= Spectrum of a matrix =

Set of a matrix's eigenvalues

In mathematics, the spectrum of a matrix is the set of its eigenvalues. (More precisely, it is its multiset of eigenvalues, where each eigenvalue comes with an associated multiplicity, and two spectra are only considered to be equal if each eigenvalue has the same multiplicity in each spectrum.) More generally, if $T\colon V \to V$ is a linear operator on any finite-dimensional vector space, its spectrum is the set of scalars $\lambda$ such that $T-\lambda I$ is not invertible. The determinant of the matrix equals the product of its eigenvalues. Similarly, the trace of the matrix equals the sum of its eigenvalues.
From this point of view, we can define the pseudo-determinant for a singular matrix to be the product of its nonzero eigenvalues (the density of multivariate normal distribution will need this quantity).
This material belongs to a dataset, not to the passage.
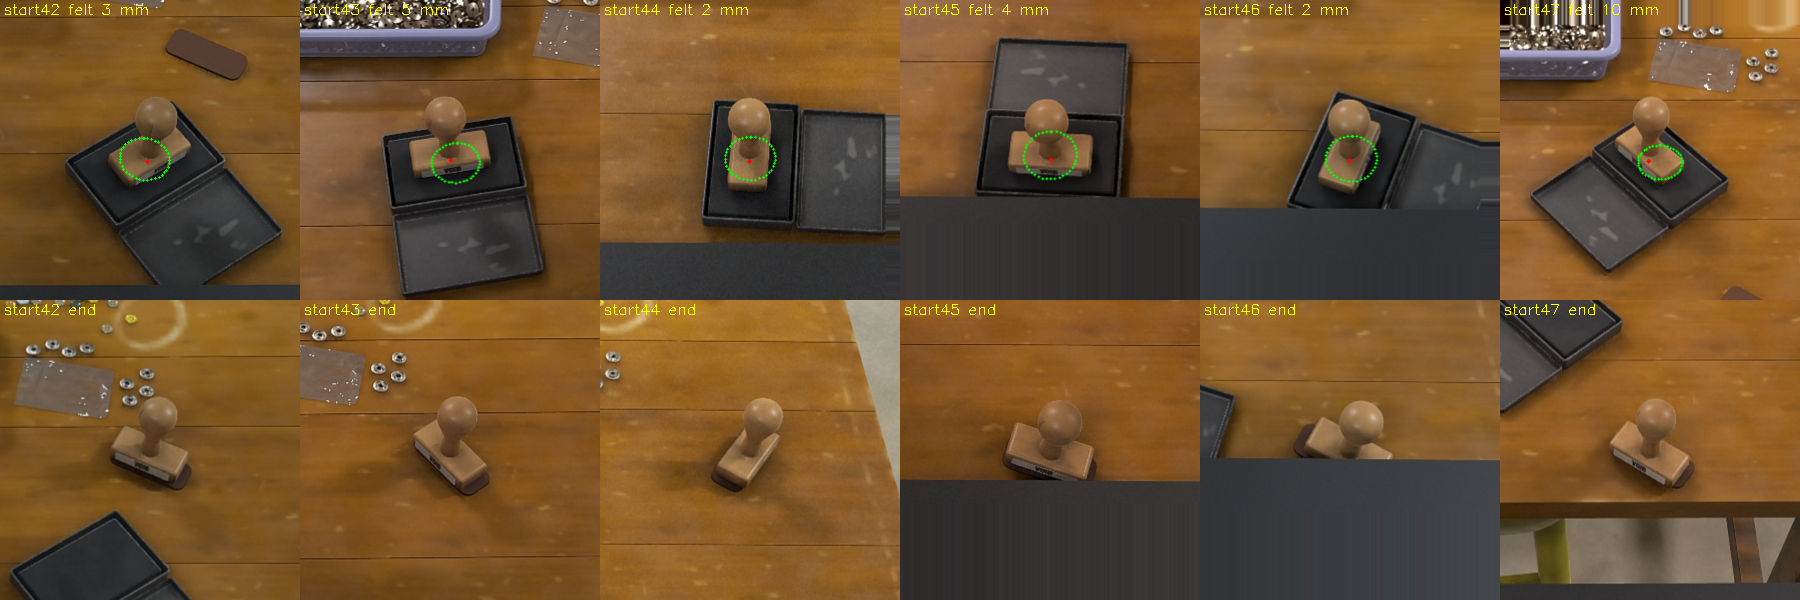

In many applications, such as PageRank, one is interested in the dominant eigenvalue, i.e. that which is largest in absolute value. In other applications, the smallest eigenvalue is important, but in general, the whole spectrum provides valuable information about a matrix.

== Definition ==

Let $V'$ be a finite-dimensional vector space over some field $K$ and suppose $T:V\to V$ is a linear map. The spectrum of $T$, denoted $\operatorname{Spec}{T}$ or σ_{T}, is the multiset of roots of the characteristic polynomial of T. Thus the elements of the spectrum are precisely the eigenvalues of T, and the multiplicity of an eigenvalue λ in the spectrum equals the dimension of the generalized eigenspace of T for λ (also called the algebraic multiplicity of λ).

Now, fix a basis B of V over K and suppose M ∈ Mat_{K}(V) is a matrix. Define the linear map T : V → V pointwise by Tx = Mx, where on the right-hand side x is interpreted as a column vector and M acts on x by matrix multiplication. We now say that x ∈ V is an eigenvector of M if x is an eigenvector of T. Similarly, λ ∈ K is an eigenvalue of M if it is an eigenvalue of T, and with the same multiplicity, and the spectrum of M, written σ_{M}, is the multiset of all such eigenvalues.

== Related notions ==
The eigendecomposition (or spectral decomposition) of a diagonalizable matrix is a decomposition of a diagonalizable matrix into a specific canonical form whereby the matrix is represented in terms of its eigenvalues and eigenvectors.

The spectral radius of a square matrix is the largest absolute value of its eigenvalues. In spectral theory, the spectral radius of a bounded linear operator is the supremum of the absolute values of the elements in the spectrum of that operator.